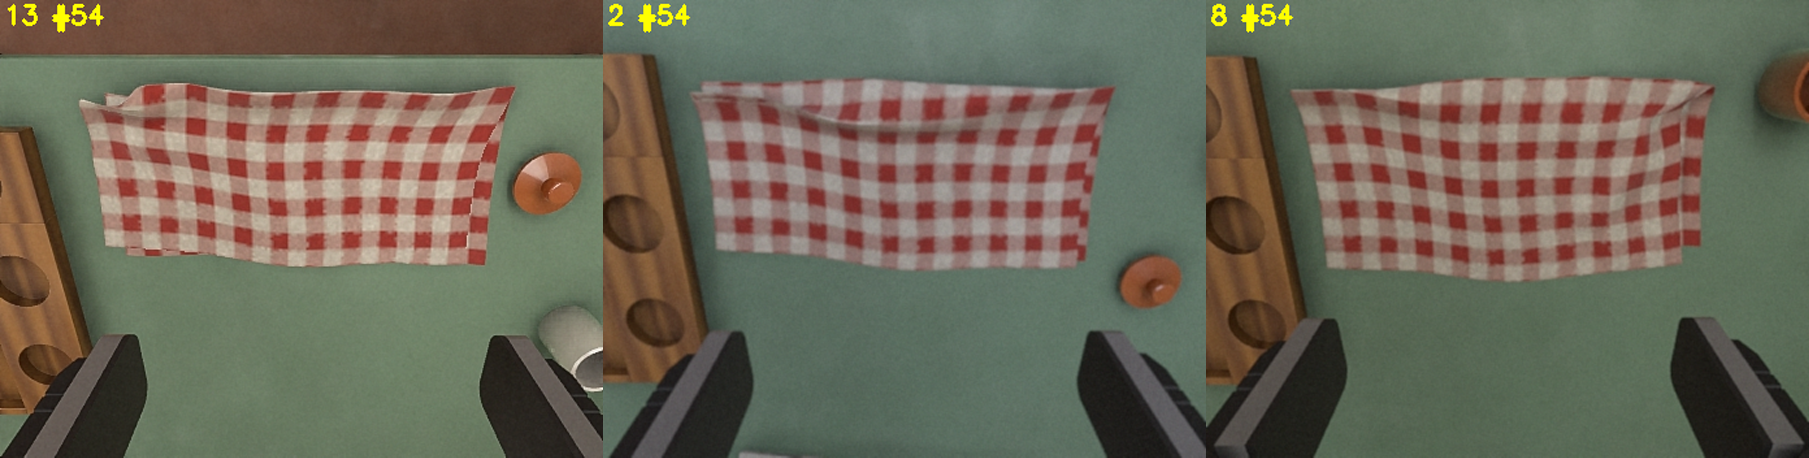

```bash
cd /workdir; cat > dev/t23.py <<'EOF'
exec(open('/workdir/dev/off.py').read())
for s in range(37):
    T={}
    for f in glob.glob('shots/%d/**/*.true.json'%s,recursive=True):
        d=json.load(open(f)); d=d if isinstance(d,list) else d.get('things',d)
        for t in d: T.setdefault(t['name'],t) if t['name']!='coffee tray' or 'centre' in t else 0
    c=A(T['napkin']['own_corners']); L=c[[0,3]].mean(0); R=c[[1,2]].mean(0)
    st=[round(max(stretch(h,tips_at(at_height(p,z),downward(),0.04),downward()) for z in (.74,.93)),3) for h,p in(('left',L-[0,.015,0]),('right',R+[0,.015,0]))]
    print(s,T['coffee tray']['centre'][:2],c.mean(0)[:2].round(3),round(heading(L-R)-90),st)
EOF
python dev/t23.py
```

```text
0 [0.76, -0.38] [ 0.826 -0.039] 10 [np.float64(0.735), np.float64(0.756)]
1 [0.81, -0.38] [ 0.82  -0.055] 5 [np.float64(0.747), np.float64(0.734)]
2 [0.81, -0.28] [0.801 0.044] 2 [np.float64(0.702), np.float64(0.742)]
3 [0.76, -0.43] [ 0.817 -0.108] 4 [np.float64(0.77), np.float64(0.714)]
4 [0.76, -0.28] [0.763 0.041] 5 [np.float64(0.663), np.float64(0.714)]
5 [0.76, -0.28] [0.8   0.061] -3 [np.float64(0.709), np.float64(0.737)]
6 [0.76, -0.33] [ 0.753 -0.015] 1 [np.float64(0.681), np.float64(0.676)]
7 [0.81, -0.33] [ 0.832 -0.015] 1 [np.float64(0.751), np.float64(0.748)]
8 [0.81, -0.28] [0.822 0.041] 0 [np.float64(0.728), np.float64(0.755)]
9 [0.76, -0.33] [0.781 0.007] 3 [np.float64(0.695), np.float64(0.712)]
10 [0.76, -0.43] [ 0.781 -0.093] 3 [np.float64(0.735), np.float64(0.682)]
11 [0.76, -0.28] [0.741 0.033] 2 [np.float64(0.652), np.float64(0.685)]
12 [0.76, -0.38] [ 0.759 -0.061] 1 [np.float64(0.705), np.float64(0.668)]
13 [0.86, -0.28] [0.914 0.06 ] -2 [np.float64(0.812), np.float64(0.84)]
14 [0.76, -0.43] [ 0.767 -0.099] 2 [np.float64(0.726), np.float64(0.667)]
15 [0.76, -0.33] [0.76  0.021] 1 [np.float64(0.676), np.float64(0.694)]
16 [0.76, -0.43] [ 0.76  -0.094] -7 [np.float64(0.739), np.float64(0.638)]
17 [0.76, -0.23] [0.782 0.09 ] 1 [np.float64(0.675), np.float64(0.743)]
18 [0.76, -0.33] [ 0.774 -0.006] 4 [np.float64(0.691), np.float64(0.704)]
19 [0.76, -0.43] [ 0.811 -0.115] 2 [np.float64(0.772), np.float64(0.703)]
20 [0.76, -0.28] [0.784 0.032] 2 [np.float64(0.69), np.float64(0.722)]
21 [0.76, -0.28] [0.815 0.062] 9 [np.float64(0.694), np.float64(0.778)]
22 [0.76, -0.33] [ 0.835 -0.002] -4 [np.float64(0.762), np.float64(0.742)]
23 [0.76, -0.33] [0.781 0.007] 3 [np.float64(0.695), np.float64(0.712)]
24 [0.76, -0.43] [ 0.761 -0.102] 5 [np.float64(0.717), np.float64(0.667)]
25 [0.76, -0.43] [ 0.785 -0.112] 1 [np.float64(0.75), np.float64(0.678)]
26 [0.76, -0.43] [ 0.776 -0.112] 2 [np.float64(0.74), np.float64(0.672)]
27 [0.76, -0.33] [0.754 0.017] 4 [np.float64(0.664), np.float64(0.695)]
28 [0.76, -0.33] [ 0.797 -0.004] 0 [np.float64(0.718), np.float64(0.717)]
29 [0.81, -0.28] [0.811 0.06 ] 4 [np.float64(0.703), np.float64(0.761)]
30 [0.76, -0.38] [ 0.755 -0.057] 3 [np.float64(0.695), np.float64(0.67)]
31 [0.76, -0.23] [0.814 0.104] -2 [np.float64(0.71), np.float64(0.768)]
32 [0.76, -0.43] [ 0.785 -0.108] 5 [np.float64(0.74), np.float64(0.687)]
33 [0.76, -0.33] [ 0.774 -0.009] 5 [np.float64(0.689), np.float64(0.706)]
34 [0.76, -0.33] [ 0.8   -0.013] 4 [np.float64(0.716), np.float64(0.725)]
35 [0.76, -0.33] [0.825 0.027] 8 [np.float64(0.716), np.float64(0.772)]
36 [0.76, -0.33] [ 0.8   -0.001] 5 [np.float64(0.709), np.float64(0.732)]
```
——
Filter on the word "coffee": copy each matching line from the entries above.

        for t in d: T.setdefault(t['name'],t) if t['name']!='coffee tray' or 'centre' in t else 0
    print(s,T['coffee tray']['centre'][:2],c.mean(0)[:2].round(3),round(heading(L-R)-90),st)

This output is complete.